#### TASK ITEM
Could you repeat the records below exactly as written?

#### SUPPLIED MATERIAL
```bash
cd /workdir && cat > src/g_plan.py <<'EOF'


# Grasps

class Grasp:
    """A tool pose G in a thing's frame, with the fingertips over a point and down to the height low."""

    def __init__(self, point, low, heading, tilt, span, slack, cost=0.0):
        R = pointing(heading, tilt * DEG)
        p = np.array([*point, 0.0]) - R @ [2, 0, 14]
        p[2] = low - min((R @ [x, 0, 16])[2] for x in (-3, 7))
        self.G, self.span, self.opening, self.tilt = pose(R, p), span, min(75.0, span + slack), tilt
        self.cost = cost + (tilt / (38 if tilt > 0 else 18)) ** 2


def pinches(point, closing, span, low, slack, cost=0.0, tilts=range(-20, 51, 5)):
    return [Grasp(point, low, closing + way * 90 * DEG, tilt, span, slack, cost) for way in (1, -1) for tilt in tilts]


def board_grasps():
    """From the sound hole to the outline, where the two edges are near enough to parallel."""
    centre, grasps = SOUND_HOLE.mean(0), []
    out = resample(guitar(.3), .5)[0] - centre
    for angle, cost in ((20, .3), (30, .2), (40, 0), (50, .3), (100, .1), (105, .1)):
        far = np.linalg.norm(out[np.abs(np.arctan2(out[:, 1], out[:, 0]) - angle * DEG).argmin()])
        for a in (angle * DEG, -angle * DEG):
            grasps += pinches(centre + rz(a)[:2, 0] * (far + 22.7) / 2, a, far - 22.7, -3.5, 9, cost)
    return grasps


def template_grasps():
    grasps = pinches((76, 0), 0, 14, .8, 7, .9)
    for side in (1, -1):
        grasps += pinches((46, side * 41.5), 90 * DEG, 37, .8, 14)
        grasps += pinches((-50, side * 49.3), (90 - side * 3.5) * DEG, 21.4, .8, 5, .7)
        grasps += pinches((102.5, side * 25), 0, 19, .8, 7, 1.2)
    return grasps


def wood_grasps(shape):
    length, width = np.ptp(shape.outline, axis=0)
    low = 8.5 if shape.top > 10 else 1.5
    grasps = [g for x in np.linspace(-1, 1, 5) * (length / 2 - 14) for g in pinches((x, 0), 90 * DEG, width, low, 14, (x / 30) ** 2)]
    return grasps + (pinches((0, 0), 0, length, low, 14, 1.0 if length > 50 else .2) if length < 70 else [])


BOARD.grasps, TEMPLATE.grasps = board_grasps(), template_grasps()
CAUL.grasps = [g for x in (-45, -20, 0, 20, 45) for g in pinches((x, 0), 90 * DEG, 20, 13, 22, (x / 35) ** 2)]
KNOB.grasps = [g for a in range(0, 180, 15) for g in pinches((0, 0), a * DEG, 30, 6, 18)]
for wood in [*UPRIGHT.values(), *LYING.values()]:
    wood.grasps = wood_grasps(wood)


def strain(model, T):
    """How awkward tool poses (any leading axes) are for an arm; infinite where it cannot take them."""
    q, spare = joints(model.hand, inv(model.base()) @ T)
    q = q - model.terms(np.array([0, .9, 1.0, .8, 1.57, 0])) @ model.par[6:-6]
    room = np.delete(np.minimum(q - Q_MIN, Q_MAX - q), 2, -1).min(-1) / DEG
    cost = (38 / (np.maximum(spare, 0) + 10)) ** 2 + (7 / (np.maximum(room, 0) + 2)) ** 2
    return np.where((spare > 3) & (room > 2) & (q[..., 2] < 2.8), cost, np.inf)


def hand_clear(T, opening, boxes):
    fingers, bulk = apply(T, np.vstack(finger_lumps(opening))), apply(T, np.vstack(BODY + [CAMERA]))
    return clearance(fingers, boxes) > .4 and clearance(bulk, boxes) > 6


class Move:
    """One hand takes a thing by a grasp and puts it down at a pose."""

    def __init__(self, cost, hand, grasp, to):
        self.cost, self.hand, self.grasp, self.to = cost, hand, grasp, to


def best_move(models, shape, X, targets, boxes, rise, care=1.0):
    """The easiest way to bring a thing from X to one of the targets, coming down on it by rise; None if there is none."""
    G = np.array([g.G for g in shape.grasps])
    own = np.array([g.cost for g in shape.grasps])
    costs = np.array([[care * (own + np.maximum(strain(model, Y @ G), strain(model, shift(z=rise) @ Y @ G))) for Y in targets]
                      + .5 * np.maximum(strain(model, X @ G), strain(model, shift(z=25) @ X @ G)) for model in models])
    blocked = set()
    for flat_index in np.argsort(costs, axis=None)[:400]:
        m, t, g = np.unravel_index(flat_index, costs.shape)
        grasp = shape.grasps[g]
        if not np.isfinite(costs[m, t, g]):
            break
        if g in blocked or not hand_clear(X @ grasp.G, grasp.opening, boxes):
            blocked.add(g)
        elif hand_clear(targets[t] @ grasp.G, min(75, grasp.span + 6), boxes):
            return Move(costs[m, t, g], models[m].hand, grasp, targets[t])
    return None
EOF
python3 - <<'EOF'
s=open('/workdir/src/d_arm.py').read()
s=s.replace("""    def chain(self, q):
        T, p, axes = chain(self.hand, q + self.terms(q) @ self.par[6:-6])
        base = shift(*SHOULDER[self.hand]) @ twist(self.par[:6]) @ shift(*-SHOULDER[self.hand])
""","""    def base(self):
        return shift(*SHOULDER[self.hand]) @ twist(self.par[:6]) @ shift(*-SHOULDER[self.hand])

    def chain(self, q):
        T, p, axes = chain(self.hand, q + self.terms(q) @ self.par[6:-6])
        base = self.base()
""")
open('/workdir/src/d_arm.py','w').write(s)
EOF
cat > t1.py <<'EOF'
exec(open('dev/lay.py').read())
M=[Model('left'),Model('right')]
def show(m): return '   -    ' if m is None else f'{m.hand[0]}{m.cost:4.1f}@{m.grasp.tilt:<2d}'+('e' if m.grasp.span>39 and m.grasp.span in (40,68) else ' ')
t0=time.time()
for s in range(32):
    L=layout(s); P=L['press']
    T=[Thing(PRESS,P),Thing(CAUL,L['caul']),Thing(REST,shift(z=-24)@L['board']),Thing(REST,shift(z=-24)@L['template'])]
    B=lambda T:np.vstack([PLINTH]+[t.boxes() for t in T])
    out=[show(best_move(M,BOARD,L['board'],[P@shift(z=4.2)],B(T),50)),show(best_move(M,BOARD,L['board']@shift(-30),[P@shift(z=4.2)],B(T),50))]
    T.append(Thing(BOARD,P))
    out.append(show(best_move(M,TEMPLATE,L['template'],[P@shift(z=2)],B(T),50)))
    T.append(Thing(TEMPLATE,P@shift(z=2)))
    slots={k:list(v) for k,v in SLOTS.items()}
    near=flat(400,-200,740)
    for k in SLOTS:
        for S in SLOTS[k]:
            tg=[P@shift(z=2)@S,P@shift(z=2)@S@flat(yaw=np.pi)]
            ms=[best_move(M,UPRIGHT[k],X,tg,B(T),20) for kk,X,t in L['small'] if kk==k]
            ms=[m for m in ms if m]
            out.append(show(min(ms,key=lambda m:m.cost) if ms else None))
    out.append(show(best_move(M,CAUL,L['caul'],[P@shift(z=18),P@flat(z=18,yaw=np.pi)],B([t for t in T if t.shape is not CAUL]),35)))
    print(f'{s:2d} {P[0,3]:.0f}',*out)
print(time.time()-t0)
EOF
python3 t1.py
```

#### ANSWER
```bash
cd /workdir && cat > src/g_plan.py <<'EOF'


# Grasps

class Grasp:
    """A tool pose G in a thing's frame, with the fingertips over a point and down to the height low."""

    def __init__(self, point, low, heading, tilt, span, slack, cost=0.0):
        R = pointing(heading, tilt * DEG)
        p = np.array([*point, 0.0]) - R @ [2, 0, 14]
        p[2] = low - min((R @ [x, 0, 16])[2] for x in (-3, 7))
        self.G, self.span, self.opening, self.tilt = pose(R, p), span, min(75.0, span + slack), tilt
        self.cost = cost + (tilt / (38 if tilt > 0 else 18)) ** 2


def pinches(point, closing, span, low, slack, cost=0.0, tilts=range(-20, 51, 5)):
    return [Grasp(point, low, closing + way * 90 * DEG, tilt, span, slack, cost) for way in (1, -1) for tilt in tilts]


def board_grasps():
    """From the sound hole to the outline, where the two edges are near enough to parallel."""
    centre, grasps = SOUND_HOLE.mean(0), []
    out = resample(guitar(.3), .5)[0] - centre
    for angle, cost in ((20, .3), (30, .2), (40, 0), (50, .3), (100, .1), (105, .1)):
        far = np.linalg.norm(out[np.abs(np.arctan2(out[:, 1], out[:, 0]) - angle * DEG).argmin()])
        for a in (angle * DEG, -angle * DEG):
            grasps += pinches(centre + rz(a)[:2, 0] * (far + 22.7) / 2, a, far - 22.7, -3.5, 9, cost)
    return grasps


def template_grasps():
    grasps = pinches((76, 0), 0, 14, .8, 7, .9)
    for side in (1, -1):
        grasps += pinches((46, side * 41.5), 90 * DEG, 37, .8, 14)
        grasps += pinches((-50, side * 49.3), (90 - side * 3.5) * DEG, 21.4, .8, 5, .7)
        grasps += pinches((102.5, side * 25), 0, 19, .8, 7, 1.2)
    return grasps


def wood_grasps(shape):
    length, width = np.ptp(shape.outline, axis=0)
    low = 8.5 if shape.top > 10 else 1.5
    grasps = [g for x in np.linspace(-1, 1, 5) * (length / 2 - 14) for g in pinches((x, 0), 90 * DEG, width, low, 14, (x / 30) ** 2)]
    return grasps + (pinches((0, 0), 0, length, low, 14, 1.0 if length > 50 else .2) if length < 70 else [])


BOARD.grasps, TEMPLATE.grasps = board_grasps(), template_grasps()
CAUL.grasps = [g for x in (-45, -20, 0, 20, 45) for g in pinches((x, 0), 90 * DEG, 20, 13, 22, (x / 35) ** 2)]
KNOB.grasps = [g for a in range(0, 180, 15) for g in pinches((0, 0), a * DEG, 30, 6, 18)]
for wood in [*UPRIGHT.values(), *LYING.values()]:
    wood.grasps = wood_grasps(wood)


def strain(model, T):
    """How awkward tool poses (any leading axes) are for an arm; infinite where it cannot take them."""
    q, spare = joints(model.hand, inv(model.base()) @ T)
    q = q - model.terms(np.array([0, .9, 1.0, .8, 1.57, 0])) @ model.par[6:-6]
    room = np.delete(np.minimum(q - Q_MIN, Q_MAX - q), 2, -1).min(-1) / DEG
    cost = (38 / (np.maximum(spare, 0) + 10)) ** 2 + (7 / (np.maximum(room, 0) + 2)) ** 2
    return np.where((spare > 3) & (room > 2) & (q[..., 2] < 2.8), cost, np.inf)


def hand_clear(T, opening, boxes):
    fingers, bulk = apply(T, np.vstack(finger_lumps(opening))), apply(T, np.vstack(BODY + [CAMERA]))
    return clearance(fingers, boxes) > .4 and clearance(bulk, boxes) > 6


class Move:
    """One hand takes a thing by a grasp and puts it down at a pose."""

    def __init__(self, cost, hand, grasp, to):
        self.cost, self.hand, self.grasp, self.to = cost, hand, grasp, to


def best_move(models, shape, X, targets, boxes, rise, care=1.0):
    """The easiest way to bring a thing from X to one of the targets, coming down on it by rise; None if there is none."""
    G = np.array([g.G for g in shape.grasps])
    own = np.array([g.cost for g in shape.grasps])
    costs = np.array([[care * (own + np.maximum(strain(model, Y @ G), strain(model, shift(z=rise) @ Y @ G))) for Y in targets]
                      + .5 * np.maximum(strain(model, X @ G), strain(model, shift(z=25) @ X @ G)) for model in models])
    blocked = set()
    for flat_index in np.argsort(costs, axis=None)[:400]:
        m, t, g = np.unravel_index(flat_index, costs.shape)
        grasp = shape.grasps[g]
        if not np.isfinite(costs[m, t, g]):
            break
        if g in blocked or not hand_clear(X @ grasp.G, grasp.opening, boxes):
            blocked.add(g)
        elif hand_clear(targets[t] @ grasp.G, min(75, grasp.span + 6), boxes):
            return Move(costs[m, t, g], models[m].hand, grasp, targets[t])
    return None
EOF
python3 - <<'EOF'
s=open('/workdir/src/d_arm.py').read()
s=s.replace("""    def chain(self, q):
        T, p, axes = chain(self.hand, q + self.terms(q) @ self.par[6:-6])
        base = shift(*SHOULDER[self.hand]) @ twist(self.par[:6]) @ shift(*-SHOULDER[self.hand])
""","""    def base(self):
        return shift(*SHOULDER[self.hand]) @ twist(self.par[:6]) @ shift(*-SHOULDER[self.hand])

    def chain(self, q):
        T, p, axes = chain(self.hand, q + self.terms(q) @ self.par[6:-6])
        base = self.base()
""")
open('/workdir/src/d_arm.py','w').write(s)
EOF
cat > t1.py <<'EOF'
exec(open('dev/lay.py').read())
M=[Model('left'),Model('right')]
def show(m): return '   -    ' if m is None else f'{m.hand[0]}{m.cost:4.1f}@{m.grasp.tilt:<2d}'+('e' if m.grasp.span>39 and m.grasp.span in (40,68) else ' ')
t0=time.time()
for s in range(32):
    L=layout(s); P=L['press']
    T=[Thing(PRESS,P),Thing(CAUL,L['caul']),Thing(REST,shift(z=-24)@L['board']),Thing(REST,shift(z=-24)@L['template'])]
    B=lambda T:np.vstack([PLINTH]+[t.boxes() for t in T])
    out=[show(best_move(M,BOARD,L['board'],[P@shift(z=4.2)],B(T),50)),show(best_move(M,BOARD,L['board']@shift(-30),[P@shift(z=4.2)],B(T),50))]
    T.append(Thing(BOARD,P))
    out.append(show(best_move(M,TEMPLATE,L['template'],[P@shift(z=2)],B(T),50)))
    T.append(Thing(TEMPLATE,P@shift(z=2)))
    slots={k:list(v) for k,v in SLOTS.items()}
    near=flat(400,-200,740)
    for k in SLOTS:
        for S in SLOTS[k]:
            tg=[P@shift(z=2)@S,P@shift(z=2)@S@flat(yaw=np.pi)]
            ms=[best_move(M,UPRIGHT[k],X,tg,B(T),20) for kk,X,t in L['small'] if kk==k]
            ms=[m for m in ms if m]
            out.append(show(min(ms,key=lambda m:m.cost) if ms else None))
    out.append(show(best_move(M,CAUL,L['caul'],[P@shift(z=18),P@flat(z=18,yaw=np.pi)],B([t for t in T if t.shape is not CAUL]),35)))
    print(f'{s:2d} {P[0,3]:.0f}',*out)
print(time.time()-t0)
EOF
python3 t1.py
```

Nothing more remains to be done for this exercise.